Ce qui lui ferait un total de 60 ans, en attendant les prochaines affaires. Contrairement à Ouyahia, Bouchouareb échappe pour le moment à la prison, ayant eu la « chance » d’être débarqué du gouvernement en 2017 et peut-être la présence d’esprit de déguerpir à temps à l’étranger.

Pendant des années, Abdelghani Hamel se voyait, comme Ouyahia, en successeur de Bouteflika et, lui aussi, connaît la pire des désillusions en collectionnant les procès et les lourdes peines.

Pour le moment, l’ex-patron de la police est à égalité parfaite avec l’ancien Premier ministre : 15 ans de prison ferme pour enrichissement illicite (tribunal de Sidi M’hamed) et 12 ans pour détournement de foncier agricole (tribunal de Boumerdès).

Son troisième procès pour abus de fonction est en cours à Blida. Hamel a toutefois entraîné toute sa famille dans sa déchéance : sa femme et ses quatre enfants purgent tous des peines comprises entre 2 et 10 ans de prison.

Si le tribunal de Sidi M’hamed suit les réquisitions du parquet dans l’affaire Haddad, Abdelmalek Sellal, successeur puis prédécesseur d’Ouyahia à la Primauté, écopera lui aussi de 27 ans de prison. En mars dernier, la Cour d’Alger lui a infligé 12 ans en appel dans l’affaire des usines de montage et 15 ans sont requis à son encontre dans le procès Haddad. Dans la première affaire, il a lui aussi entraîné un membre de sa famille, son fils Farès, condamné à 3 ans.

Seule la peine la plus forte sera exécutée

Dans le triste classement, Ali Haddad occupe une place proportionnelle au rang qui était le sien sous Bouteflika.

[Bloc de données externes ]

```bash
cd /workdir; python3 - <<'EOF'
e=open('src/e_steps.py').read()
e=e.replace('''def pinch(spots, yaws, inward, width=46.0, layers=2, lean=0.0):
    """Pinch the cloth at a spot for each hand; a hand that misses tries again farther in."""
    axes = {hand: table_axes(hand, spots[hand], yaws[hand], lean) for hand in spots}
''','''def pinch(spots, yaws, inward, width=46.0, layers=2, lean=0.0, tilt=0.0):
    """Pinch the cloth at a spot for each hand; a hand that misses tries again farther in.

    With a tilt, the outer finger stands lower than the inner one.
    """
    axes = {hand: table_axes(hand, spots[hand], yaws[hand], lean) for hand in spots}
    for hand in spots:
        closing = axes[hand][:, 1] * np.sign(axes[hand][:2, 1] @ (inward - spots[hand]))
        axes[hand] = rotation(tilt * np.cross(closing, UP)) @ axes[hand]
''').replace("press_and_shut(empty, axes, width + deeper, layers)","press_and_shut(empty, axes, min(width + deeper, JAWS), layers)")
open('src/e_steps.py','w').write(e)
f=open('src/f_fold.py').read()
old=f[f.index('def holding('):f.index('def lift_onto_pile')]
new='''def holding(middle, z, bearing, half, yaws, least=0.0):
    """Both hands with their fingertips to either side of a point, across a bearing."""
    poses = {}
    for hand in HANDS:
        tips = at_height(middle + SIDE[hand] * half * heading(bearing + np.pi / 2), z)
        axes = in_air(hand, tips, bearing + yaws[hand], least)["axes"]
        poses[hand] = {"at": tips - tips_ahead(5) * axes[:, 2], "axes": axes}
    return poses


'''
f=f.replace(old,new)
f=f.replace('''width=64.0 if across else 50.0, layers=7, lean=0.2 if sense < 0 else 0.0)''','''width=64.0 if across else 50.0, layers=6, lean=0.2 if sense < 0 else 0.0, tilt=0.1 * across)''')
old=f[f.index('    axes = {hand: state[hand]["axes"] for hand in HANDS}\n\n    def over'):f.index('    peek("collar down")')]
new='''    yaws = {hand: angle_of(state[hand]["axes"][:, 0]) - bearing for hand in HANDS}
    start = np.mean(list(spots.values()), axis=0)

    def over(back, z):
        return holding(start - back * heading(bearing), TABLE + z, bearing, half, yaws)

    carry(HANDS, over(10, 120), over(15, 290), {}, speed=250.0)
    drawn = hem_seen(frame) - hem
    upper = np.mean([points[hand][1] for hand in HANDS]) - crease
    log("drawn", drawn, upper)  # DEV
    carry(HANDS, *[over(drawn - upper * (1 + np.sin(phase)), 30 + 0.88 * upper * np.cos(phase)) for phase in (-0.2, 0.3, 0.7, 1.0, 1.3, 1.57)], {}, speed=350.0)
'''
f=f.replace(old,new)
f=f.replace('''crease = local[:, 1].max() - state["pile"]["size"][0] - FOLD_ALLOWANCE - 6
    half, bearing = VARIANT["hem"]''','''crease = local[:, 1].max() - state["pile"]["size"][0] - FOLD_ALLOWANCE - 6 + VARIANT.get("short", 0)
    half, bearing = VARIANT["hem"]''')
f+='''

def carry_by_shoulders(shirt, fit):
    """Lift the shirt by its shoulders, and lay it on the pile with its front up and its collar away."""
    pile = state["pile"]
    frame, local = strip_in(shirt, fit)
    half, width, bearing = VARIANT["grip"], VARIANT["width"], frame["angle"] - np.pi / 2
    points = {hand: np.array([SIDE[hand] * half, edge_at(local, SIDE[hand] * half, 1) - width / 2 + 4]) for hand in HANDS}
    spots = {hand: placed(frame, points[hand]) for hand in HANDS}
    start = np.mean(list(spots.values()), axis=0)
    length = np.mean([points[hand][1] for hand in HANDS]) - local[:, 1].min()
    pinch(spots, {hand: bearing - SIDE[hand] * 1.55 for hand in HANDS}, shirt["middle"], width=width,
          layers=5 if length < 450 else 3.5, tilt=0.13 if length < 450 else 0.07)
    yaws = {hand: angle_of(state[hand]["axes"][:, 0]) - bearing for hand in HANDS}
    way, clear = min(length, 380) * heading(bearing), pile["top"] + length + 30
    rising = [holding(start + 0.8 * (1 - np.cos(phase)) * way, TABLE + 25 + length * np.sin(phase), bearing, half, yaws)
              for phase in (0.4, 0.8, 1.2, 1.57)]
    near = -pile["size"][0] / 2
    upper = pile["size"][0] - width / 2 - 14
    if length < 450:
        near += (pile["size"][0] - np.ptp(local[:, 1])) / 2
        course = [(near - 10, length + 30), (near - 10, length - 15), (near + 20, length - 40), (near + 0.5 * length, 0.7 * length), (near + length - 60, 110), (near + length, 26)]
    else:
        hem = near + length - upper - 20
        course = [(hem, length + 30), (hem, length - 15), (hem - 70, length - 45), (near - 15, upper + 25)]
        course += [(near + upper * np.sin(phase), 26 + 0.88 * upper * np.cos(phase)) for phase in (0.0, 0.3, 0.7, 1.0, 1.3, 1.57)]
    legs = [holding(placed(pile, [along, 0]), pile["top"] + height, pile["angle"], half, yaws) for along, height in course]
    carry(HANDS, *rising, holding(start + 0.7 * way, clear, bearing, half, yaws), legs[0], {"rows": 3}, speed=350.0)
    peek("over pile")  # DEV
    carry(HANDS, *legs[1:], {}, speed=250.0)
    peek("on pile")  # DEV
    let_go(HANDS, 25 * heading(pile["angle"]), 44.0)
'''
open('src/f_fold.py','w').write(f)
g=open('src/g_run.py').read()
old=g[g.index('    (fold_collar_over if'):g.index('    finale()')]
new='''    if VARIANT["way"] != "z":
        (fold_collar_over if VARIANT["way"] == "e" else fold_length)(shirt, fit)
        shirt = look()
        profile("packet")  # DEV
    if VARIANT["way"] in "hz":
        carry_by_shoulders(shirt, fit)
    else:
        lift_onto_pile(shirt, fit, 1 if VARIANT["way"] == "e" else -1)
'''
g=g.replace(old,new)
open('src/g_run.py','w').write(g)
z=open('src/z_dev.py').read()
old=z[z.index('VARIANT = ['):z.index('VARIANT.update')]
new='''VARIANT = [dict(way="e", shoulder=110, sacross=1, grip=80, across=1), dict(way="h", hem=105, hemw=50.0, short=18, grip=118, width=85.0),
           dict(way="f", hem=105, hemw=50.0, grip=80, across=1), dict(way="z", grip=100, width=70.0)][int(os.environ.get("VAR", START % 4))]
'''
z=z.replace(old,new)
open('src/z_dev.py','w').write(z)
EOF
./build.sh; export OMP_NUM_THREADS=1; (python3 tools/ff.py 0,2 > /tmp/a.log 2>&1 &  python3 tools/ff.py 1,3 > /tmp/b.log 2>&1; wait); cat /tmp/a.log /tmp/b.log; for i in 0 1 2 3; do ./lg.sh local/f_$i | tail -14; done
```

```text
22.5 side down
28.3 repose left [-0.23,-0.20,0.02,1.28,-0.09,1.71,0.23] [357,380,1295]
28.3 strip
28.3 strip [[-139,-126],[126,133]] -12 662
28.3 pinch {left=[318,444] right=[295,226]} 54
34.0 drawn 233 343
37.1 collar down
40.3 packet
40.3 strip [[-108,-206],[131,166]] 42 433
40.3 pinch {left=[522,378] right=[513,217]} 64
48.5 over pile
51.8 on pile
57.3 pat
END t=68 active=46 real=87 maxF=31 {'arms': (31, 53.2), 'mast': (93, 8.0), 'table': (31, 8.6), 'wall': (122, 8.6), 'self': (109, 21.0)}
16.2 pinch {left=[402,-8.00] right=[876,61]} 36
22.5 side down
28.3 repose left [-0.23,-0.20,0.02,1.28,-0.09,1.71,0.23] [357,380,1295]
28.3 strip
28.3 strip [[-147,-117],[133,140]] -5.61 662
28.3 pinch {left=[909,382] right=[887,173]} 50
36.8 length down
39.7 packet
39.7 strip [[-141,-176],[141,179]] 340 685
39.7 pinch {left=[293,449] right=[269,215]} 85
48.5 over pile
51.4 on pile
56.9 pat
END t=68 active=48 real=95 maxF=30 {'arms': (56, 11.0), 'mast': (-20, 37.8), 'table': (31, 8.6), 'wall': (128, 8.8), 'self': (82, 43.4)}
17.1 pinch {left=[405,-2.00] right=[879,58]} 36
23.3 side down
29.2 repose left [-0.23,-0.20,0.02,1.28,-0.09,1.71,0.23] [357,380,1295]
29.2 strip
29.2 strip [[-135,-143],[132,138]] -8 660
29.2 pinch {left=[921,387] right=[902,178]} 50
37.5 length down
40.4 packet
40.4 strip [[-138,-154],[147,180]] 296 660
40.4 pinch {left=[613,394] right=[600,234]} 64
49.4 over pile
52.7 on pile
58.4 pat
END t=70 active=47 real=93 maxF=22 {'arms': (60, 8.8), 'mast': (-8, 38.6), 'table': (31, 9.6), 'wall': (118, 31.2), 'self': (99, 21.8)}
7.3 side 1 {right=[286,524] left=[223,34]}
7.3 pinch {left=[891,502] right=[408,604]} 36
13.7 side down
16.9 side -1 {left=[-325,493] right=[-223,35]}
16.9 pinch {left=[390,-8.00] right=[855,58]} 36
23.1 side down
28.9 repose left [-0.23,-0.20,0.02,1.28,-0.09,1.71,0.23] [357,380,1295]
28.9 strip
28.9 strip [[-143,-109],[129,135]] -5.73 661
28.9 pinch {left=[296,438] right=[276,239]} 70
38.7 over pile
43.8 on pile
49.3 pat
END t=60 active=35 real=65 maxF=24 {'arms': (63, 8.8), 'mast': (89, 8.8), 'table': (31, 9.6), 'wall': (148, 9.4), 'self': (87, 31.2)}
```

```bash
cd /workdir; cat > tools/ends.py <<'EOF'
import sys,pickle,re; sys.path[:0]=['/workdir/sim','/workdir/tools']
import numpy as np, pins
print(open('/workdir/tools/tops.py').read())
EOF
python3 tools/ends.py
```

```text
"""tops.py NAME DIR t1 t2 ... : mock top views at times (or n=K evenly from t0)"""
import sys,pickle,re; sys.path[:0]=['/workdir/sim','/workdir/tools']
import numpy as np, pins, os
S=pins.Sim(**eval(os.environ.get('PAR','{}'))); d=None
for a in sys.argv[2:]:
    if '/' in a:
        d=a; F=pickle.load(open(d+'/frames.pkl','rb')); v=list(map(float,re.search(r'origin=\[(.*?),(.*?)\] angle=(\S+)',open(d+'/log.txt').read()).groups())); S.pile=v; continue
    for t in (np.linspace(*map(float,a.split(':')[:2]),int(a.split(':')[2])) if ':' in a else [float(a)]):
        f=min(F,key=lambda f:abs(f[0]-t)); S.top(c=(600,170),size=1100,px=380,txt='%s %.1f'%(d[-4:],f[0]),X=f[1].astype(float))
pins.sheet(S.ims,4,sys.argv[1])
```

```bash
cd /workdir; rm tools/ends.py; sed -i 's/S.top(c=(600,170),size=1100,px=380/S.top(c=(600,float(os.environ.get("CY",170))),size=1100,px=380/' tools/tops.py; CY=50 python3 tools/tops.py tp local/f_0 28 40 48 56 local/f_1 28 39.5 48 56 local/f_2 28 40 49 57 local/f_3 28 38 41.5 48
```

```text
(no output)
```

L’ancien patron des patrons a ouvert le bal des arrestations des hommes de l’ancien président avant même la chute effective de celui-ci.

Il a été arrêté dans la nuit du 30 mars 2019 en tentant de fuir en Tunisie. Pris en possession de deux passeports algériens, ce qui est illégal, il écope en juin de six mois de prison.

En décembre, il est condamné à sept ans pour son rôle dans le financement occulte de la campagne pour le cinquième mandat, une peine ramenée en appel, en mars, à quatre ans.

Puis arrive « Son » procès. Depuis le 21 juin, le patron de l’entreprise de travaux publics ETRHB est jugé devant le tribunal d’Alger pour des soupçons de corruption dans la constitution de son immense empire, acquis à l’ombre des Bouteflika.

Il encourt 18 ans de prison, ce qui porterait ses peines cumulées à 22 ans et demi. Ali Haddad n’a entraîné que trois de ses frères, pour lesquels des peines allant jusqu’à dix ans sont requises.

Son record à lui est celui du nombre d’anciens responsables impliqués dans son procès : deux anciens Premiers ministres et neuf ministres ayant géré des secteurs en lien avec ses affaires, sans compter les walis et le menu fretin fait de petits fonctionnaires de ministères et des démembrements de l’État.

Le verdict risque d’alourdir les peines des anciens ministres de l’Industrie Youcef Yousfi, qui cumule déjà 8 ans dans les affaires des usines de montage et de Sovac Production, et Mahdjoub Bedda, condamné à 5 ans dans la première affaire.

Tous ces condamnés finiront-ils pour autant leur vie en prison ? Pas sûr, les plus âgés ont 71 ans (Sellal) et 67 ans (Ouyahia) et la législation algérienne stipule que seule la peine la plus forte est exécutée.

« Lorsqu’en raison d’une pluralité de poursuites, plusieurs peines privatives de liberté ont été prononcées, seule la peine la plus forte est exécutée. Toutefois, si les peines prononcées sont de même nature, le juge peut, par décision motivée, en ordonner le cumul en tout ou en partie, dans la limite du maximum édicté par la loi pour l’infraction la plus grave ». C’est dans l’article 35 du Code pénal.